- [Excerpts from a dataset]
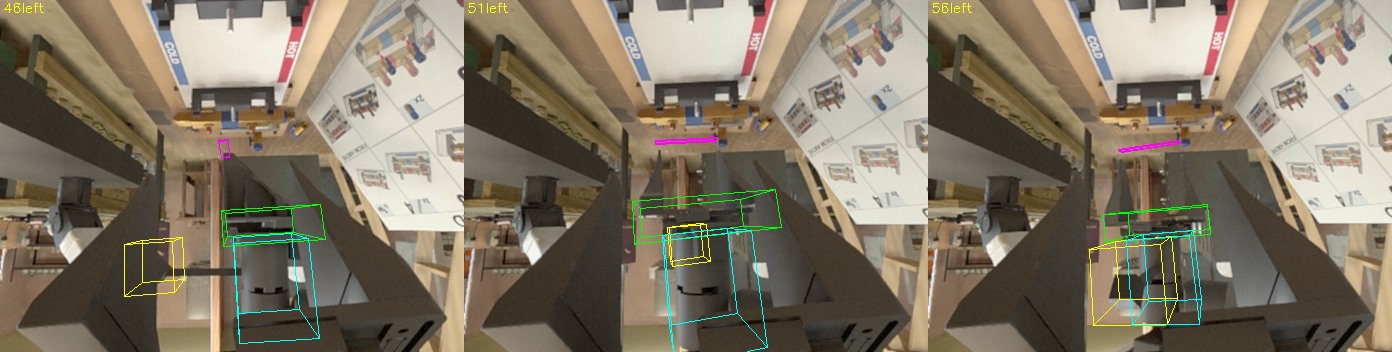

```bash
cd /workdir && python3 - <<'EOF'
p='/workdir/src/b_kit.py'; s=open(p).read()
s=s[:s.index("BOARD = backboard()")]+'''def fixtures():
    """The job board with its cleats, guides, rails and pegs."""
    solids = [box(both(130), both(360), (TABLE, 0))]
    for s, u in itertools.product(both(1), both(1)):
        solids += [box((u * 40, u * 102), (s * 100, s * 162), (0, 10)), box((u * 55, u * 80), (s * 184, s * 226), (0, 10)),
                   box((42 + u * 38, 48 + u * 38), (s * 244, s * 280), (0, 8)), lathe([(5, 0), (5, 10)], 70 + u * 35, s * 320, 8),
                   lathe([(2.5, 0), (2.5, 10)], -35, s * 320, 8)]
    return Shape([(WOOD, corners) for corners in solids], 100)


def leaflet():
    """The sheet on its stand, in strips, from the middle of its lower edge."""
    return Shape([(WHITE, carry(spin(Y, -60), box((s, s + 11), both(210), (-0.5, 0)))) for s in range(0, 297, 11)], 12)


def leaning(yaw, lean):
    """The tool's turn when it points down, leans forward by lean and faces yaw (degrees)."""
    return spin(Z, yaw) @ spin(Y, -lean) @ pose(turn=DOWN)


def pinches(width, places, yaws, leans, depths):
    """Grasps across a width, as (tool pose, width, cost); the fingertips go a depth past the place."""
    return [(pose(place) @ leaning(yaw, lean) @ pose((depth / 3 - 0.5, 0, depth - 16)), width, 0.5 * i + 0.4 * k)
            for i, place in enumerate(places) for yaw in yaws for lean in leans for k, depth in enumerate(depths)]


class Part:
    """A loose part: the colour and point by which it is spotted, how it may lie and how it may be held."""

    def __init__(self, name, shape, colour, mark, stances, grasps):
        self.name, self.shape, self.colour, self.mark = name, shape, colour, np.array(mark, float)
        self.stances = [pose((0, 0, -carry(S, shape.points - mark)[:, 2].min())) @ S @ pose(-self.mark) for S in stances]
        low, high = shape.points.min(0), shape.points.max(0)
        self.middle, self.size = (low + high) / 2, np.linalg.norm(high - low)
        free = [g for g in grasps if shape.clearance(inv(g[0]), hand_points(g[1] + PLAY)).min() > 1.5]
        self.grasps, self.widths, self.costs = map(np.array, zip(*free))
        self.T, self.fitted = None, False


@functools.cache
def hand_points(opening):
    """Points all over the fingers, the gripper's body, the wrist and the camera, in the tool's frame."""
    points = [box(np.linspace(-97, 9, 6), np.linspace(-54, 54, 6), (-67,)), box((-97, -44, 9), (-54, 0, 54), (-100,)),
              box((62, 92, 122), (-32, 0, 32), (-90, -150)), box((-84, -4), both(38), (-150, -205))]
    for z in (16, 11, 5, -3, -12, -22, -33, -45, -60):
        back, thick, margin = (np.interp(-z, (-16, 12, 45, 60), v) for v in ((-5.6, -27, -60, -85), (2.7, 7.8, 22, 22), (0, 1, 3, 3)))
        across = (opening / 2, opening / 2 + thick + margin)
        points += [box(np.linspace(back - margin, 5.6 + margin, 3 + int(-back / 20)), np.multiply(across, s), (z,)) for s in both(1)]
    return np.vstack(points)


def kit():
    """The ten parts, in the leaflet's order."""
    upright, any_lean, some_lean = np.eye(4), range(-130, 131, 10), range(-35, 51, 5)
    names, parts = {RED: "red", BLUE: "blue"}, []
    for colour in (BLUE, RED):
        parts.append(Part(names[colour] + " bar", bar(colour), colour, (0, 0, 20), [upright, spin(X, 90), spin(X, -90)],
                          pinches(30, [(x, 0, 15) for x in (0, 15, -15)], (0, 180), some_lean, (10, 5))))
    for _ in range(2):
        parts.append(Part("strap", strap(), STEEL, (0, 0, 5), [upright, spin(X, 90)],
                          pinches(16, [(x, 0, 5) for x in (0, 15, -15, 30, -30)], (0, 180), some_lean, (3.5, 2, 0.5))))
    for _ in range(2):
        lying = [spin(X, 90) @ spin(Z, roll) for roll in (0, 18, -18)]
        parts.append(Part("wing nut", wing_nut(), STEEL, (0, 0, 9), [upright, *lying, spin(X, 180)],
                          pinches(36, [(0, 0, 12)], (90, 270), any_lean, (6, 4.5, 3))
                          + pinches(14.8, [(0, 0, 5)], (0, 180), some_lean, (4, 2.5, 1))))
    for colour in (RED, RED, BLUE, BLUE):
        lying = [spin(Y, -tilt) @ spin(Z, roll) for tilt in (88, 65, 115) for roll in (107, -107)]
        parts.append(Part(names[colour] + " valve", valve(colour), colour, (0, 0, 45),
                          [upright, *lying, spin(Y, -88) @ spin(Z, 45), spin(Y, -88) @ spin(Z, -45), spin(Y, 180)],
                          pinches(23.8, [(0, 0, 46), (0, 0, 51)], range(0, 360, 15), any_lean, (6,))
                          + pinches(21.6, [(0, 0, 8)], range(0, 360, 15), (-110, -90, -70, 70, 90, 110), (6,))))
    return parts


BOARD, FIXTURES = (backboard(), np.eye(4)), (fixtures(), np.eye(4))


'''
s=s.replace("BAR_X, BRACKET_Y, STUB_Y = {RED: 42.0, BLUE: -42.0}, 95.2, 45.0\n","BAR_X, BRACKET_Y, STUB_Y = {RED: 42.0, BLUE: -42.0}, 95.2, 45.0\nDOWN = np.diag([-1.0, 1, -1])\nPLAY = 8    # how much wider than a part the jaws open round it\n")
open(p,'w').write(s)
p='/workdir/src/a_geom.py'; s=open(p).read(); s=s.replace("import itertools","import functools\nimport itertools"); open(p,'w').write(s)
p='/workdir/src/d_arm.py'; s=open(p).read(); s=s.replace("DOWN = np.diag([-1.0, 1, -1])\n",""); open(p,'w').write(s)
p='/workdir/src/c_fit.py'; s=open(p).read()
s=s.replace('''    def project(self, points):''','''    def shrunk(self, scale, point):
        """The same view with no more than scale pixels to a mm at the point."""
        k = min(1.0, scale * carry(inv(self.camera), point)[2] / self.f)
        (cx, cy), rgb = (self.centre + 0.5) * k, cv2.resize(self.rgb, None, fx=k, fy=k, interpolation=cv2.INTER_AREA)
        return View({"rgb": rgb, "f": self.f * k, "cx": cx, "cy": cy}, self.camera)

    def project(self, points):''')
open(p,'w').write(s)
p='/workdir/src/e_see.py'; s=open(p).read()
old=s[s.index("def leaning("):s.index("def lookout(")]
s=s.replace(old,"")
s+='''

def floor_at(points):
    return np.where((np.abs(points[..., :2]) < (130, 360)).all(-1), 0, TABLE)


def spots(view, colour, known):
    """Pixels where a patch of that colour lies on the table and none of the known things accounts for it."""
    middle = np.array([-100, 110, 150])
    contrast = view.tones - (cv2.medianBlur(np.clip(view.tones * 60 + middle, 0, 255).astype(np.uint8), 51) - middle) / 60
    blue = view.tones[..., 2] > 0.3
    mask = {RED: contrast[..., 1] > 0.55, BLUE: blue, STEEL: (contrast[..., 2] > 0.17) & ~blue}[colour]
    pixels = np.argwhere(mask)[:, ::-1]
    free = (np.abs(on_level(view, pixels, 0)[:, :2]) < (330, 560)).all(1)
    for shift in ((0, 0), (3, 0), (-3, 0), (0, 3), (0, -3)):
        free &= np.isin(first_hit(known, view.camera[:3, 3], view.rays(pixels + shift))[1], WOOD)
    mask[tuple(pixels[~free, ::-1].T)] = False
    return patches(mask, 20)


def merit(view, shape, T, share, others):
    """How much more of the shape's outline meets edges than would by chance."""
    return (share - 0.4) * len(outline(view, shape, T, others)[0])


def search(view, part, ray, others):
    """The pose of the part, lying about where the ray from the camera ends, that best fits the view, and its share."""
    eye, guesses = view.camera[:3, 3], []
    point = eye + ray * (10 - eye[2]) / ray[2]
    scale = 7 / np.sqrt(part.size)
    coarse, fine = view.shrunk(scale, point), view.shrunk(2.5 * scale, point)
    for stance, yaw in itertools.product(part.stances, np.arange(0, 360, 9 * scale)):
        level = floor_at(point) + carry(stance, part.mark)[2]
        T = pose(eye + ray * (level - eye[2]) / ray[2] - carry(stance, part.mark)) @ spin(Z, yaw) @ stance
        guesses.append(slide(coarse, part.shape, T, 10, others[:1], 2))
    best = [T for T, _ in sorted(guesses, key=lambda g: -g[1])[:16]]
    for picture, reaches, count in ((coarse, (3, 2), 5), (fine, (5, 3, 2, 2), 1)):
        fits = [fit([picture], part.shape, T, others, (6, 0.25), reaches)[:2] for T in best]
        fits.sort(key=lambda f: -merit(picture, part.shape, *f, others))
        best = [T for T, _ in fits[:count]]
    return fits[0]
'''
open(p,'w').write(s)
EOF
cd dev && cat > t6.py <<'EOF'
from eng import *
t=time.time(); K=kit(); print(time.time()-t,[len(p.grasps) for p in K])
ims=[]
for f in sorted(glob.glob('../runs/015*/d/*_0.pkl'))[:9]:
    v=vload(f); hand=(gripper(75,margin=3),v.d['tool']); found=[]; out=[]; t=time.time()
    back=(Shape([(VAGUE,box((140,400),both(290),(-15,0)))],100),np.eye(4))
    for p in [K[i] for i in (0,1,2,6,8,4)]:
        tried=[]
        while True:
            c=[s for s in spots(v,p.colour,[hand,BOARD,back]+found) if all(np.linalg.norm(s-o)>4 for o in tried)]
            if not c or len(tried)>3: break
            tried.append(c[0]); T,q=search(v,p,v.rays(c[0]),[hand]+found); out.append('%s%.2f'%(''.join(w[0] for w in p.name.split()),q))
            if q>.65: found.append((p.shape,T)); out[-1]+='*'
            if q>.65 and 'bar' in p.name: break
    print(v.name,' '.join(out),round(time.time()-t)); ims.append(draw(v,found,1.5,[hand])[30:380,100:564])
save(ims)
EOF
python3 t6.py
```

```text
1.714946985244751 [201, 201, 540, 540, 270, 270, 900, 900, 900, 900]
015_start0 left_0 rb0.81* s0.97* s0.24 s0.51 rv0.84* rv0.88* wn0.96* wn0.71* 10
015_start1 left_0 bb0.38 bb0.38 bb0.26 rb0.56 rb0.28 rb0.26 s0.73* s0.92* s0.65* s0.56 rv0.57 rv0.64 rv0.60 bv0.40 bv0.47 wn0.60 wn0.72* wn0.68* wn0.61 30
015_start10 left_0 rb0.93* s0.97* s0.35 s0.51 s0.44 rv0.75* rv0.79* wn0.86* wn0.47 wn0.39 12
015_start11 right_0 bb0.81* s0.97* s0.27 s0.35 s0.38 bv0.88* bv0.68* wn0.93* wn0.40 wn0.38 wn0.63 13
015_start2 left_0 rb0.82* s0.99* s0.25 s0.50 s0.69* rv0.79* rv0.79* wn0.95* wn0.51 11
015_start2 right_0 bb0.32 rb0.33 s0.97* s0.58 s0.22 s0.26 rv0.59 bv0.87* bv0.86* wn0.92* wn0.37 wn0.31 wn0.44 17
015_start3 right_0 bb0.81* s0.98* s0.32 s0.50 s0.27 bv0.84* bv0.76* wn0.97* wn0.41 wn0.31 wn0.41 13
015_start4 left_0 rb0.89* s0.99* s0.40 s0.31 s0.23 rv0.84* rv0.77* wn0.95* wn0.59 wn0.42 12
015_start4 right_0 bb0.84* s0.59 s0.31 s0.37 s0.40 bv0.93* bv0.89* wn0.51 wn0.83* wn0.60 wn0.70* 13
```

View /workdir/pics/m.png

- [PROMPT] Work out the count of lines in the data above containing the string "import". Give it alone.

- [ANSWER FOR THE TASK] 2